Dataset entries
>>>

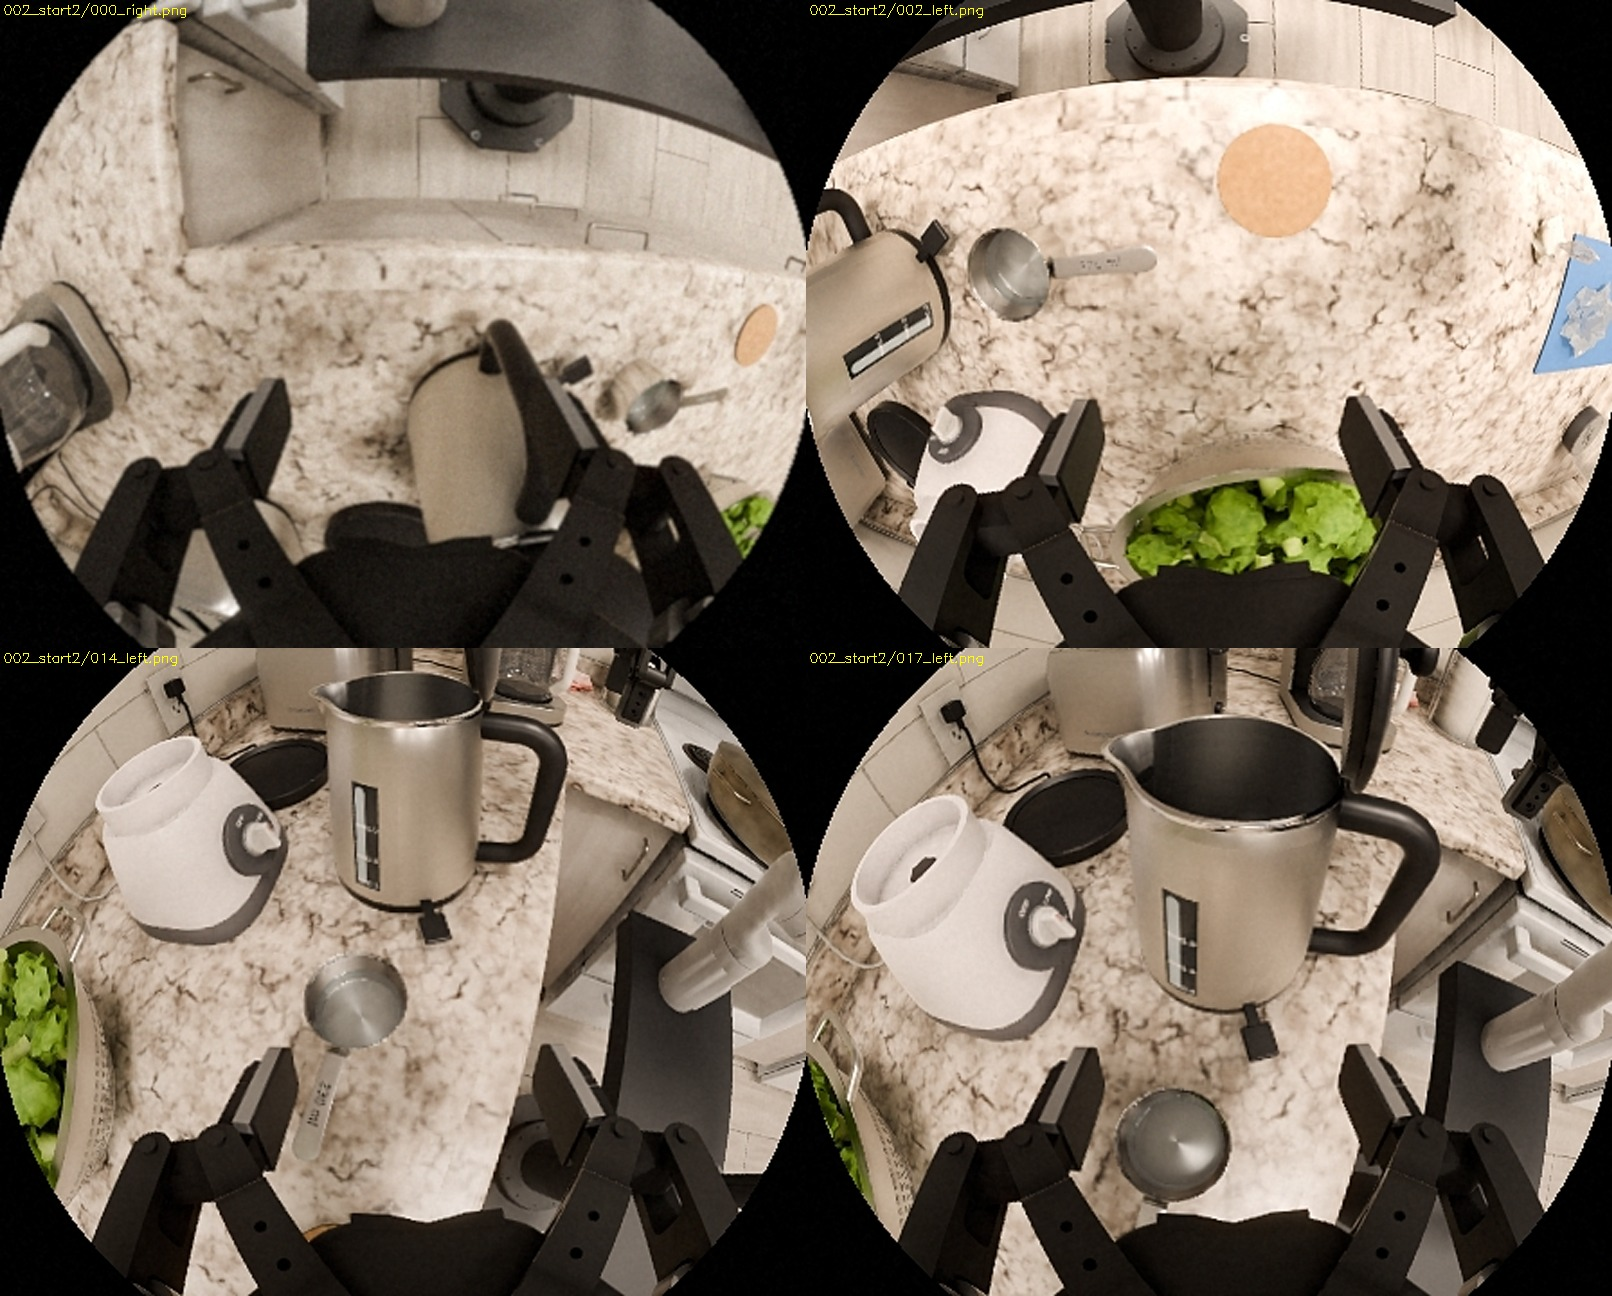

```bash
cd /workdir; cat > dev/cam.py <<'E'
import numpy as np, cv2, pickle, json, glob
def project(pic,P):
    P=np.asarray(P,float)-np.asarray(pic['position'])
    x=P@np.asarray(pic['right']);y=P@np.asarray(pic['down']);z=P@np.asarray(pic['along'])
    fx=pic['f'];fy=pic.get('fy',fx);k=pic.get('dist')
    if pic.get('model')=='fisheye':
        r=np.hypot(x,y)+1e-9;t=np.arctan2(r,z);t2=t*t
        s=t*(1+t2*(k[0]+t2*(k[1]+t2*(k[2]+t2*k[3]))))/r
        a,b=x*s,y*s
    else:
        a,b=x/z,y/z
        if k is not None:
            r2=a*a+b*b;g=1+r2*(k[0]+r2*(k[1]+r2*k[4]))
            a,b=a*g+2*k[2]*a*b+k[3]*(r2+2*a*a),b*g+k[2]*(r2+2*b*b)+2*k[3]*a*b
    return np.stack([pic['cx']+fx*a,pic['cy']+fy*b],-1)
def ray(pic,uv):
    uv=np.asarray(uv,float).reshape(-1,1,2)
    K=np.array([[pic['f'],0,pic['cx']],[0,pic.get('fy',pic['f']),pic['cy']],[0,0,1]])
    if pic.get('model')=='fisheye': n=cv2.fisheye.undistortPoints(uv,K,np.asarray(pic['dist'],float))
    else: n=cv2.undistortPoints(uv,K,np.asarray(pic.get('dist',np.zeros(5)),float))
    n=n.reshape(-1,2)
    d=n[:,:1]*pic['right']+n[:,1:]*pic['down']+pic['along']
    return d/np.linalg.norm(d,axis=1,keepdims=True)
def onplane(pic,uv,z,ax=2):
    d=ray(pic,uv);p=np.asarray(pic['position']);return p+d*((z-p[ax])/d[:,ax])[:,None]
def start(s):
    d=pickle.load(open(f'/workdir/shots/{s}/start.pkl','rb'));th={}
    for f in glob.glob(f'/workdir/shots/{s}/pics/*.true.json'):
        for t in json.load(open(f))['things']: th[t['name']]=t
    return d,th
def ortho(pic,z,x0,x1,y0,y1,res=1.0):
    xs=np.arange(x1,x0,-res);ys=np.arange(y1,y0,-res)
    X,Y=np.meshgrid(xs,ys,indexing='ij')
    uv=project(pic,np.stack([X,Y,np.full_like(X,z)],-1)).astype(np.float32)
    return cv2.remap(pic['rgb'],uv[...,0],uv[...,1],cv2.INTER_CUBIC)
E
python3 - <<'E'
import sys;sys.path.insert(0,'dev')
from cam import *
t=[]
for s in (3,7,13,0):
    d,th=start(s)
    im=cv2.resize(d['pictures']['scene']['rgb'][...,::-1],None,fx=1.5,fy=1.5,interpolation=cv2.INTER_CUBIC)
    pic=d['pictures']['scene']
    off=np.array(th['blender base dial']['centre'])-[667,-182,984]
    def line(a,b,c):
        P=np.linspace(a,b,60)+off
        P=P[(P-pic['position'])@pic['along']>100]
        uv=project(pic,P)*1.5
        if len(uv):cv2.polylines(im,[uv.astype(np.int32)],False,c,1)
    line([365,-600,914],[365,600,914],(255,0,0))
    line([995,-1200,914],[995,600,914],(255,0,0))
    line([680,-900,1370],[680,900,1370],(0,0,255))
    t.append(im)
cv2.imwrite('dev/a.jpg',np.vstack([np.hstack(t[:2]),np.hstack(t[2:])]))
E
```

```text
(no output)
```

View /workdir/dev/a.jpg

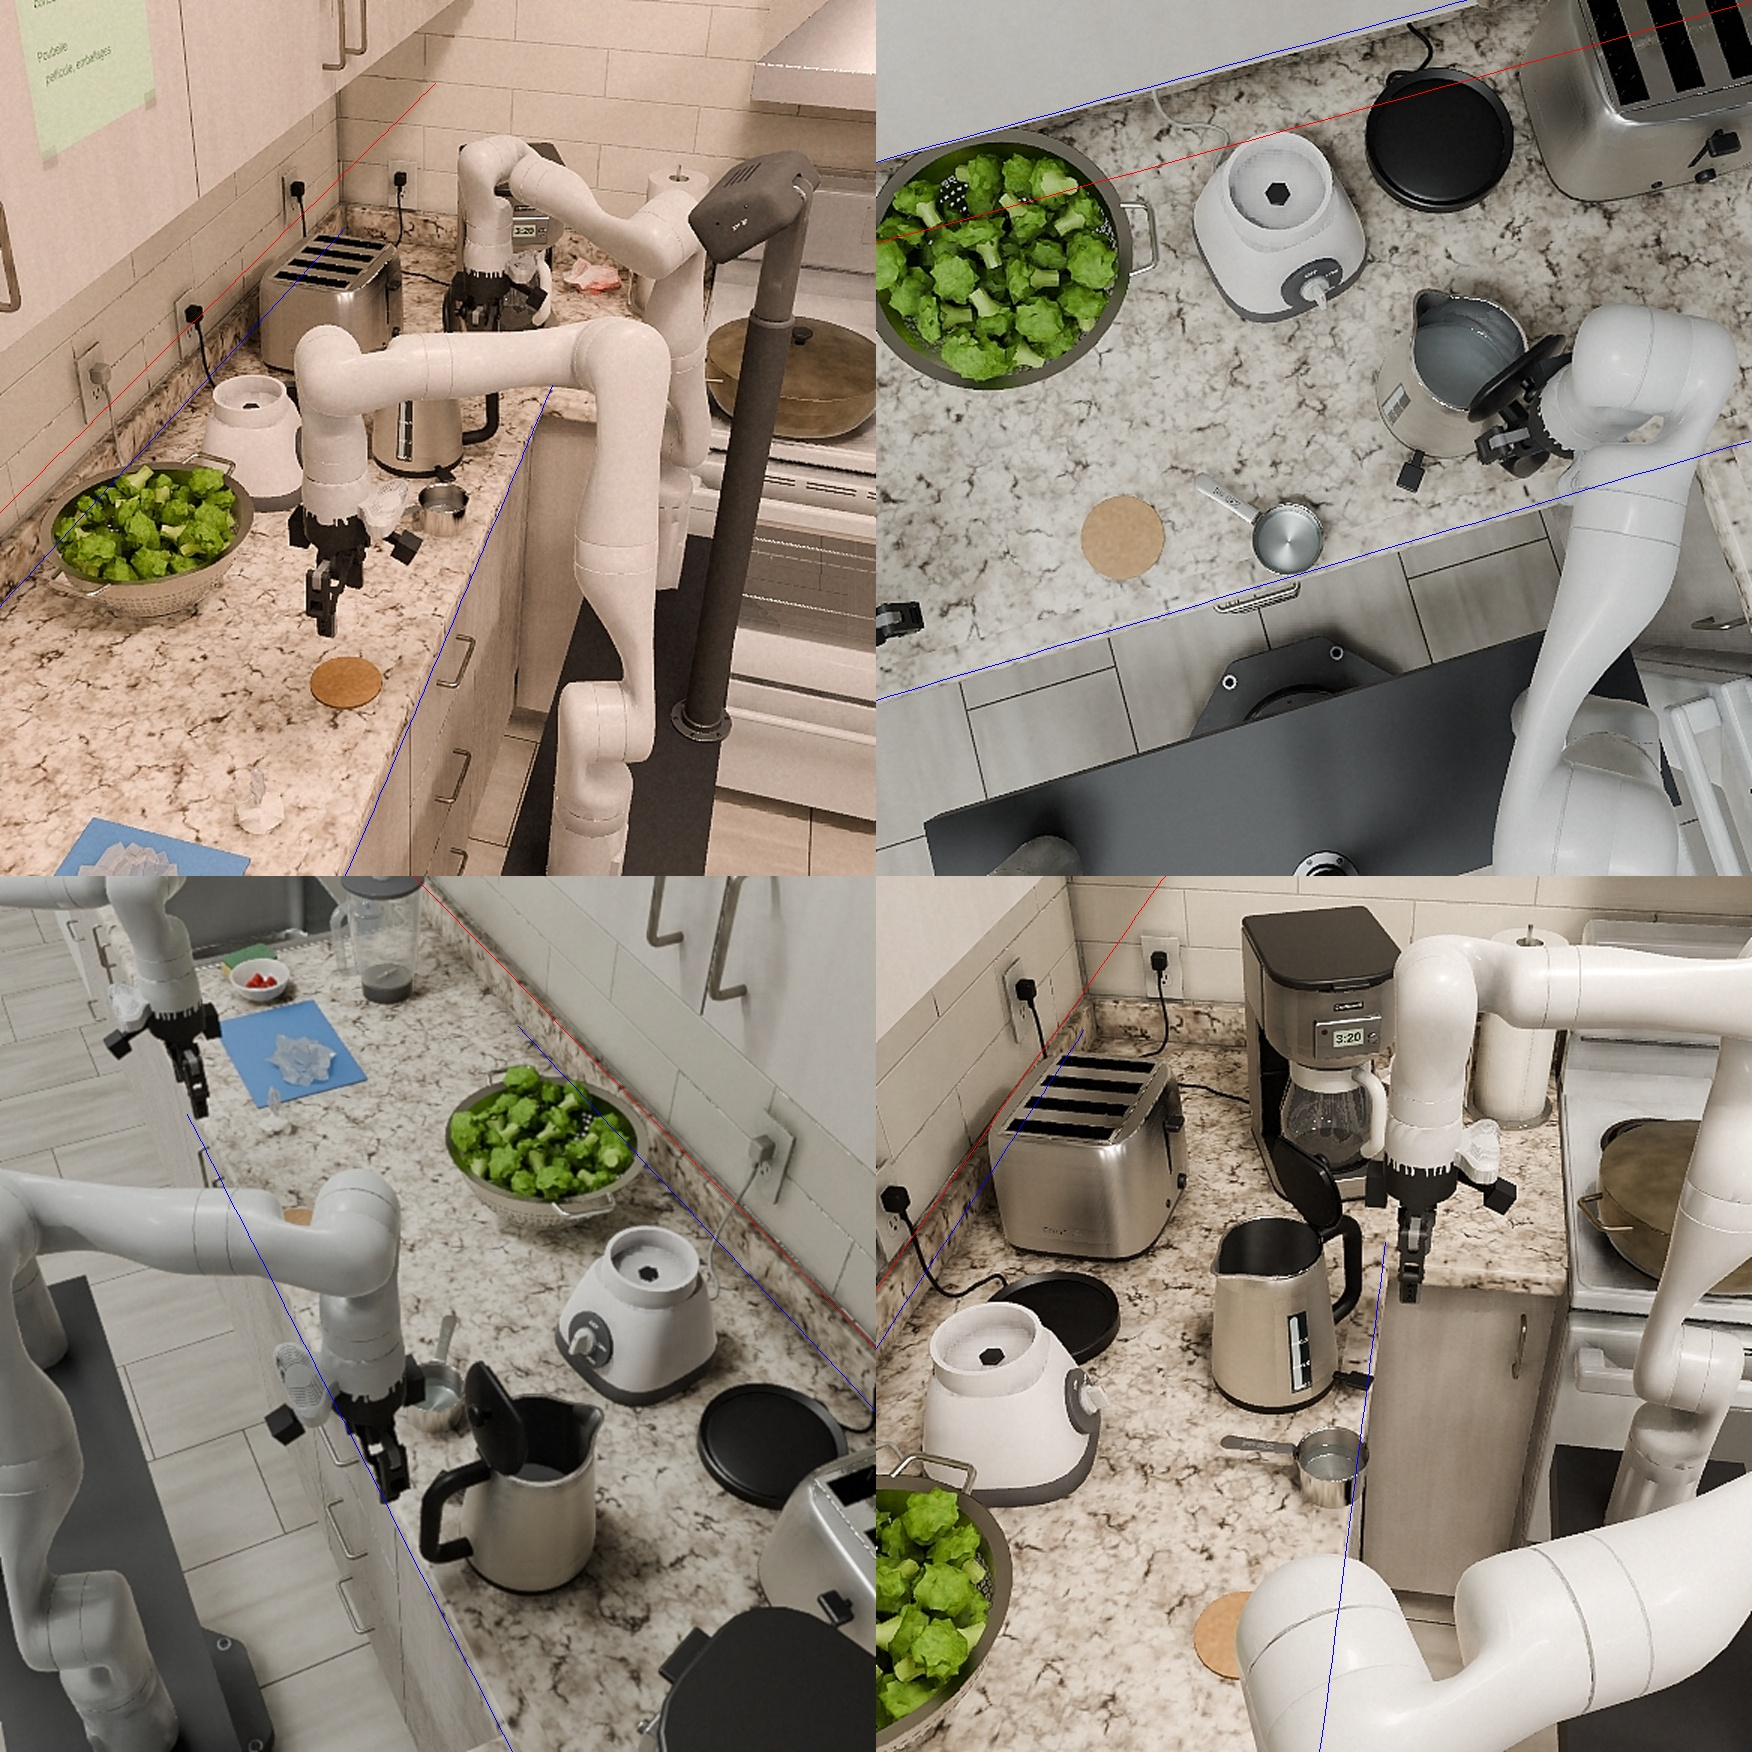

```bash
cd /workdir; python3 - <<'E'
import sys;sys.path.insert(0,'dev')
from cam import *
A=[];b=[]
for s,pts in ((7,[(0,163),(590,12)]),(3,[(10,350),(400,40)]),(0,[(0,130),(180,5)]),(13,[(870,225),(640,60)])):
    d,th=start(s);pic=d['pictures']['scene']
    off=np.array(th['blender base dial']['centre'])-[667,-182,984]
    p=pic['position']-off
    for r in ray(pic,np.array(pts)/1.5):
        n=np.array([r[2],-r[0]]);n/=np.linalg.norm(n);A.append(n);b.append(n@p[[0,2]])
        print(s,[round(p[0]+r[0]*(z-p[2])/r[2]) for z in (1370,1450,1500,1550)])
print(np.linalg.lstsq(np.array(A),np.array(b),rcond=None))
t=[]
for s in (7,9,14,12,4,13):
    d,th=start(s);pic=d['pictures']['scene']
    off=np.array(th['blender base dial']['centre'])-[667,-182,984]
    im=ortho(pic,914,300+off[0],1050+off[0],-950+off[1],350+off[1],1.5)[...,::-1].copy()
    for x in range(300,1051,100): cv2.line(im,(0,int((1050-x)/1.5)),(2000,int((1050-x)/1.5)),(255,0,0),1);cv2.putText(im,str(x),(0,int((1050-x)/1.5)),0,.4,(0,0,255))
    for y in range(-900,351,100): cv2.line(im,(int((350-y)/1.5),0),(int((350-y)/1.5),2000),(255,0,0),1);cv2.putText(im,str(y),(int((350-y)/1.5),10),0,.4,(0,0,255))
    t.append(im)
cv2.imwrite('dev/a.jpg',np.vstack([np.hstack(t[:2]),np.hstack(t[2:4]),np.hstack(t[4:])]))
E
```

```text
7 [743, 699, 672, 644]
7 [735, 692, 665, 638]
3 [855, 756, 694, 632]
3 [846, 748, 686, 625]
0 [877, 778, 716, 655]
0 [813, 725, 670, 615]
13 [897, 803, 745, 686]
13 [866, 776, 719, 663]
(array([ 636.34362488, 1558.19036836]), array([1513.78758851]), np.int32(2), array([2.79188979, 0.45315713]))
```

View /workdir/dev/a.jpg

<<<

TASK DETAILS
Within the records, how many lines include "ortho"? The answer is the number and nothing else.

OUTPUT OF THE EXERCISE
2